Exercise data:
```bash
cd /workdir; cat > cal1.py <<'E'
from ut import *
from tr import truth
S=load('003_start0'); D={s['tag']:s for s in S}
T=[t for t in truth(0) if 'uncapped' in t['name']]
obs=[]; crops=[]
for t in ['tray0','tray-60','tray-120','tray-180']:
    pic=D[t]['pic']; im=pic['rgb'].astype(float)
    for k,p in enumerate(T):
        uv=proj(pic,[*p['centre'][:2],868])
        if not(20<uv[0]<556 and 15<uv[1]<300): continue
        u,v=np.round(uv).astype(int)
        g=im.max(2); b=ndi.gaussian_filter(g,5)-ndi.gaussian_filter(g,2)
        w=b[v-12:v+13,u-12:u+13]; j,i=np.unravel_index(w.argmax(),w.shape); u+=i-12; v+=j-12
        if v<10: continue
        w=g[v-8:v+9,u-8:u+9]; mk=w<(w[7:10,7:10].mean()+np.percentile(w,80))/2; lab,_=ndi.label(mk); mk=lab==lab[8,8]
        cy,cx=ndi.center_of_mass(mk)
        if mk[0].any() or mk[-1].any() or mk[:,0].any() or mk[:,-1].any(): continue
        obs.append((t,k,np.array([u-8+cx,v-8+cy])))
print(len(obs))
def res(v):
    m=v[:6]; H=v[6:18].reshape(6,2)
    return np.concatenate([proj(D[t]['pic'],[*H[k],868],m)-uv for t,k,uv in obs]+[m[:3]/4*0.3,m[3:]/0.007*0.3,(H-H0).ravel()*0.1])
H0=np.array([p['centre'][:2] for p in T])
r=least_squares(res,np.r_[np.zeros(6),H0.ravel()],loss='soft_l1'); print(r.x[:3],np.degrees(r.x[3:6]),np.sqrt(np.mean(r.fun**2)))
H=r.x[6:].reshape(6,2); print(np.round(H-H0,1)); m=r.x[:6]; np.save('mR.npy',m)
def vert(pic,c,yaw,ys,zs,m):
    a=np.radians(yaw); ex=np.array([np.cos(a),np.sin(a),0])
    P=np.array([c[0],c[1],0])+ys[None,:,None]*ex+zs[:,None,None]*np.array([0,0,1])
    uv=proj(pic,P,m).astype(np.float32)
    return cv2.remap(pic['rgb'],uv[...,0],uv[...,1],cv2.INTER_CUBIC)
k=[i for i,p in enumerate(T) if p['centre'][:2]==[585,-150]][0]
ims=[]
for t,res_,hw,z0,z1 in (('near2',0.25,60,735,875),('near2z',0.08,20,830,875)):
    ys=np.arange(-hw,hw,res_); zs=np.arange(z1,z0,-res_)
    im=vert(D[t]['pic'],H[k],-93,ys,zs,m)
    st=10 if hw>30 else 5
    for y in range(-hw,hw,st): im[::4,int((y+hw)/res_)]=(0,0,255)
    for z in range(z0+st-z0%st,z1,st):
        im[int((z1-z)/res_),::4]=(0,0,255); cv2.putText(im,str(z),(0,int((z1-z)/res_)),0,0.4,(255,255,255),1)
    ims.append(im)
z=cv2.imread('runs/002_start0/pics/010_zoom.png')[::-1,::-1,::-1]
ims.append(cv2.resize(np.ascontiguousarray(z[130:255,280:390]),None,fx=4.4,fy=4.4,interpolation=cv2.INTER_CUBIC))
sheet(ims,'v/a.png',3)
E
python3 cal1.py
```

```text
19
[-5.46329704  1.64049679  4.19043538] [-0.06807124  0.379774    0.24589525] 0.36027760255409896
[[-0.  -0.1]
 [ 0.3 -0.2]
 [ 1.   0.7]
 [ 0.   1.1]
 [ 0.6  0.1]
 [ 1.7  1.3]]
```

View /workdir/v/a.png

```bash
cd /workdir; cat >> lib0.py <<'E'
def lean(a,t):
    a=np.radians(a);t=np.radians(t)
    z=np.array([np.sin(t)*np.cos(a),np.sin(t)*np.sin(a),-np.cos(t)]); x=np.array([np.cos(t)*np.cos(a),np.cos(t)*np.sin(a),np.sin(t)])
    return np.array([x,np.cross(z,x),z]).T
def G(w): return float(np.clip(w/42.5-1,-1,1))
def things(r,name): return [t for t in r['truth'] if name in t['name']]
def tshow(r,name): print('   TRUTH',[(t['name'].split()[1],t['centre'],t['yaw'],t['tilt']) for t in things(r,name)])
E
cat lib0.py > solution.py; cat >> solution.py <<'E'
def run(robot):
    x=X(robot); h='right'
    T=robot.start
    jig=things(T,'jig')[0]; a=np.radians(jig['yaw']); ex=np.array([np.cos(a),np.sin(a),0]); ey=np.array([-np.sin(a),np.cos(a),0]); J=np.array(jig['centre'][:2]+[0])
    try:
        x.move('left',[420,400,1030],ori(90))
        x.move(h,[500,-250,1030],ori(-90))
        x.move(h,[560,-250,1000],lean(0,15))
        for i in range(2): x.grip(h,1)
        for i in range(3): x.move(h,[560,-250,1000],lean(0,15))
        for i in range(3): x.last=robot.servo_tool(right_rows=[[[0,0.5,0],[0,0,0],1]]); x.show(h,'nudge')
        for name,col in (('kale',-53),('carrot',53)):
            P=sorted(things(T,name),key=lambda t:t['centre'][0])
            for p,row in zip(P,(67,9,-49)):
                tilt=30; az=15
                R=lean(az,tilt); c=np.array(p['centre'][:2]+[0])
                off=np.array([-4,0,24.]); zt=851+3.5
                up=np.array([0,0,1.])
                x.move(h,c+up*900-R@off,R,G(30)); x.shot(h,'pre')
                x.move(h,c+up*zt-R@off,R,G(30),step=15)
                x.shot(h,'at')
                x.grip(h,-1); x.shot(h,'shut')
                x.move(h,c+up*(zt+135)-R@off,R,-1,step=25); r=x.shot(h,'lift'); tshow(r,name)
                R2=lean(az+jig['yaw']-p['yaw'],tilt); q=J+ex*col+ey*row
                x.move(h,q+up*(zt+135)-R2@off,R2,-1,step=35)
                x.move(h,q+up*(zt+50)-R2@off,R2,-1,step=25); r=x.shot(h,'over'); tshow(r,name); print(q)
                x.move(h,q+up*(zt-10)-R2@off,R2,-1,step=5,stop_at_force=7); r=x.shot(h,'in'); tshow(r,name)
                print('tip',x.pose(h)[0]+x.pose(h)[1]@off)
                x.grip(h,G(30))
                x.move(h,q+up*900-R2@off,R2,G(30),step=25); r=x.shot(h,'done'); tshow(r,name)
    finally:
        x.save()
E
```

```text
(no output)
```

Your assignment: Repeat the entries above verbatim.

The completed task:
```bash
cd /workdir; cat > cal1.py <<'E'
from ut import *
from tr import truth
S=load('003_start0'); D={s['tag']:s for s in S}
T=[t for t in truth(0) if 'uncapped' in t['name']]
obs=[]; crops=[]
for t in ['tray0','tray-60','tray-120','tray-180']:
    pic=D[t]['pic']; im=pic['rgb'].astype(float)
    for k,p in enumerate(T):
        uv=proj(pic,[*p['centre'][:2],868])
        if not(20<uv[0]<556 and 15<uv[1]<300): continue
        u,v=np.round(uv).astype(int)
        g=im.max(2); b=ndi.gaussian_filter(g,5)-ndi.gaussian_filter(g,2)
        w=b[v-12:v+13,u-12:u+13]; j,i=np.unravel_index(w.argmax(),w.shape); u+=i-12; v+=j-12
        if v<10: continue
        w=g[v-8:v+9,u-8:u+9]; mk=w<(w[7:10,7:10].mean()+np.percentile(w,80))/2; lab,_=ndi.label(mk); mk=lab==lab[8,8]
        cy,cx=ndi.center_of_mass(mk)
        if mk[0].any() or mk[-1].any() or mk[:,0].any() or mk[:,-1].any(): continue
        obs.append((t,k,np.array([u-8+cx,v-8+cy])))
print(len(obs))
def res(v):
    m=v[:6]; H=v[6:18].reshape(6,2)
    return np.concatenate([proj(D[t]['pic'],[*H[k],868],m)-uv for t,k,uv in obs]+[m[:3]/4*0.3,m[3:]/0.007*0.3,(H-H0).ravel()*0.1])
H0=np.array([p['centre'][:2] for p in T])
r=least_squares(res,np.r_[np.zeros(6),H0.ravel()],loss='soft_l1'); print(r.x[:3],np.degrees(r.x[3:6]),np.sqrt(np.mean(r.fun**2)))
H=r.x[6:].reshape(6,2); print(np.round(H-H0,1)); m=r.x[:6]; np.save('mR.npy',m)
def vert(pic,c,yaw,ys,zs,m):
    a=np.radians(yaw); ex=np.array([np.cos(a),np.sin(a),0])
    P=np.array([c[0],c[1],0])+ys[None,:,None]*ex+zs[:,None,None]*np.array([0,0,1])
    uv=proj(pic,P,m).astype(np.float32)
    return cv2.remap(pic['rgb'],uv[...,0],uv[...,1],cv2.INTER_CUBIC)
k=[i for i,p in enumerate(T) if p['centre'][:2]==[585,-150]][0]
ims=[]
for t,res_,hw,z0,z1 in (('near2',0.25,60,735,875),('near2z',0.08,20,830,875)):
    ys=np.arange(-hw,hw,res_); zs=np.arange(z1,z0,-res_)
    im=vert(D[t]['pic'],H[k],-93,ys,zs,m)
    st=10 if hw>30 else 5
    for y in range(-hw,hw,st): im[::4,int((y+hw)/res_)]=(0,0,255)
    for z in range(z0+st-z0%st,z1,st):
        im[int((z1-z)/res_),::4]=(0,0,255); cv2.putText(im,str(z),(0,int((z1-z)/res_)),0,0.4,(255,255,255),1)
    ims.append(im)
z=cv2.imread('runs/002_start0/pics/010_zoom.png')[::-1,::-1,::-1]
ims.append(cv2.resize(np.ascontiguousarray(z[130:255,280:390]),None,fx=4.4,fy=4.4,interpolation=cv2.INTER_CUBIC))
sheet(ims,'v/a.png',3)
E
python3 cal1.py
```

```text
19
[-5.46329704  1.64049679  4.19043538] [-0.06807124  0.379774    0.24589525] 0.36027760255409896
[[-0.  -0.1]
 [ 0.3 -0.2]
 [ 1.   0.7]
 [ 0.   1.1]
 [ 0.6  0.1]
 [ 1.7  1.3]]
```

View /workdir/v/a.png

```bash
cd /workdir; cat >> lib0.py <<'E'
def lean(a,t):
    a=np.radians(a);t=np.radians(t)
    z=np.array([np.sin(t)*np.cos(a),np.sin(t)*np.sin(a),-np.cos(t)]); x=np.array([np.cos(t)*np.cos(a),np.cos(t)*np.sin(a),np.sin(t)])
    return np.array([x,np.cross(z,x),z]).T
def G(w): return float(np.clip(w/42.5-1,-1,1))
def things(r,name): return [t for t in r['truth'] if name in t['name']]
def tshow(r,name): print('   TRUTH',[(t['name'].split()[1],t['centre'],t['yaw'],t['tilt']) for t in things(r,name)])
E
cat lib0.py > solution.py; cat >> solution.py <<'E'
def run(robot):
    x=X(robot); h='right'
    T=robot.start
    jig=things(T,'jig')[0]; a=np.radians(jig['yaw']); ex=np.array([np.cos(a),np.sin(a),0]); ey=np.array([-np.sin(a),np.cos(a),0]); J=np.array(jig['centre'][:2]+[0])
    try:
        x.move('left',[420,400,1030],ori(90))
        x.move(h,[500,-250,1030],ori(-90))
        x.move(h,[560,-250,1000],lean(0,15))
        for i in range(2): x.grip(h,1)
        for i in range(3): x.move(h,[560,-250,1000],lean(0,15))
        for i in range(3): x.last=robot.servo_tool(right_rows=[[[0,0.5,0],[0,0,0],1]]); x.show(h,'nudge')
        for name,col in (('kale',-53),('carrot',53)):
            P=sorted(things(T,name),key=lambda t:t['centre'][0])
            for p,row in zip(P,(67,9,-49)):
                tilt=30; az=15
                R=lean(az,tilt); c=np.array(p['centre'][:2]+[0])
                off=np.array([-4,0,24.]); zt=851+3.5
                up=np.array([0,0,1.])
                x.move(h,c+up*900-R@off,R,G(30)); x.shot(h,'pre')
                x.move(h,c+up*zt-R@off,R,G(30),step=15)
                x.shot(h,'at')
                x.grip(h,-1); x.shot(h,'shut')
                x.move(h,c+up*(zt+135)-R@off,R,-1,step=25); r=x.shot(h,'lift'); tshow(r,name)
                R2=lean(az+jig['yaw']-p['yaw'],tilt); q=J+ex*col+ey*row
                x.move(h,q+up*(zt+135)-R2@off,R2,-1,step=35)
                x.move(h,q+up*(zt+50)-R2@off,R2,-1,step=25); r=x.shot(h,'over'); tshow(r,name); print(q)
                x.move(h,q+up*(zt-10)-R2@off,R2,-1,step=5,stop_at_force=7); r=x.shot(h,'in'); tshow(r,name)
                print('tip',x.pose(h)[0]+x.pose(h)[1]@off)
                x.grip(h,G(30))
                x.move(h,q+up*900-R2@off,R2,G(30),step=25); r=x.shot(h,'done'); tshow(r,name)
    finally:
        x.save()
E
```

```text
(no output)
```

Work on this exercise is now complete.